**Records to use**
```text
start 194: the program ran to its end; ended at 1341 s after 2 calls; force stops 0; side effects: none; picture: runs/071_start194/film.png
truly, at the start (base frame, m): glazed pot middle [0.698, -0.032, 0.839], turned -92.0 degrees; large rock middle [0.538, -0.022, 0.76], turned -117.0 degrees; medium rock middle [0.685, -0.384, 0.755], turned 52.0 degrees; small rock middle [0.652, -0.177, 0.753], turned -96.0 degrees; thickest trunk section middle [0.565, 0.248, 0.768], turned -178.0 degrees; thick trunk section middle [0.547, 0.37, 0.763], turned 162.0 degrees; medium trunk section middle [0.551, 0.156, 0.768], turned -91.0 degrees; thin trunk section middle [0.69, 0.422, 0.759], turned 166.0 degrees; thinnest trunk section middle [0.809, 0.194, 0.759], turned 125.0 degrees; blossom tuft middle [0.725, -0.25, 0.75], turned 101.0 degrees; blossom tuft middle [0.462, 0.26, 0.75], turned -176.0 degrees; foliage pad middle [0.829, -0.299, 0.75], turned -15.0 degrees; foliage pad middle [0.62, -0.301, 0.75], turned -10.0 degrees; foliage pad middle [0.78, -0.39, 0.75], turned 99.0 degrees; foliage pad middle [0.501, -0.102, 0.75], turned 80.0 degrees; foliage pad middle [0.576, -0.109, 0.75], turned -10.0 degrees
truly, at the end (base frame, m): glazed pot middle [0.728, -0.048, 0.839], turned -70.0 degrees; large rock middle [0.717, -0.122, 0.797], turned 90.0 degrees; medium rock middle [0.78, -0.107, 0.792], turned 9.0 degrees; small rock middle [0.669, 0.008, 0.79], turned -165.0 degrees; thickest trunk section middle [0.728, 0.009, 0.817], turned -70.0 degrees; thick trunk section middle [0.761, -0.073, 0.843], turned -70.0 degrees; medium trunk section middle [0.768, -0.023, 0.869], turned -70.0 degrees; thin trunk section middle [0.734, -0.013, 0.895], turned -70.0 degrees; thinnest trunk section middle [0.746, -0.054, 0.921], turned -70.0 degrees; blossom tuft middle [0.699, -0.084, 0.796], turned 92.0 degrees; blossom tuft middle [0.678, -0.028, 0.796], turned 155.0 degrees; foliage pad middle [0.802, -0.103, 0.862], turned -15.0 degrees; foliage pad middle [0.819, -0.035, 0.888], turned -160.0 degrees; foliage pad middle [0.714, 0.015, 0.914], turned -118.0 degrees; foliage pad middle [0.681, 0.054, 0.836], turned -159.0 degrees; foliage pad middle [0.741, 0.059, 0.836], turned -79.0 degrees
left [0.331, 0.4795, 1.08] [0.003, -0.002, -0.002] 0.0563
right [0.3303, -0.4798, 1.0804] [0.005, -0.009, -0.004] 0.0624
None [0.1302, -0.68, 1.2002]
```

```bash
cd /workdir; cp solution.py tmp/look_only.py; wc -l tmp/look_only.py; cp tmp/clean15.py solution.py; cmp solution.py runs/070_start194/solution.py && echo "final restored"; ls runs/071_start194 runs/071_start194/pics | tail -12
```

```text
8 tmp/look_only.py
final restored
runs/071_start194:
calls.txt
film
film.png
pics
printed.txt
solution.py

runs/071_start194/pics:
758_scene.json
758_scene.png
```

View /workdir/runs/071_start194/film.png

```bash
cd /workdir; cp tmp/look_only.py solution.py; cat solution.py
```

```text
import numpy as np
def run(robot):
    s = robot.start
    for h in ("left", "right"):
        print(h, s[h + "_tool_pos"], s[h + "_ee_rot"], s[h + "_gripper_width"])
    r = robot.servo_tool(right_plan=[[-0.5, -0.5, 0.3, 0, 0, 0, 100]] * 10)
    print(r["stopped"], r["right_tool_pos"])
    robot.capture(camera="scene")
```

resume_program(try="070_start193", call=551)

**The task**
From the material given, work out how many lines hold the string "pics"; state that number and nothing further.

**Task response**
3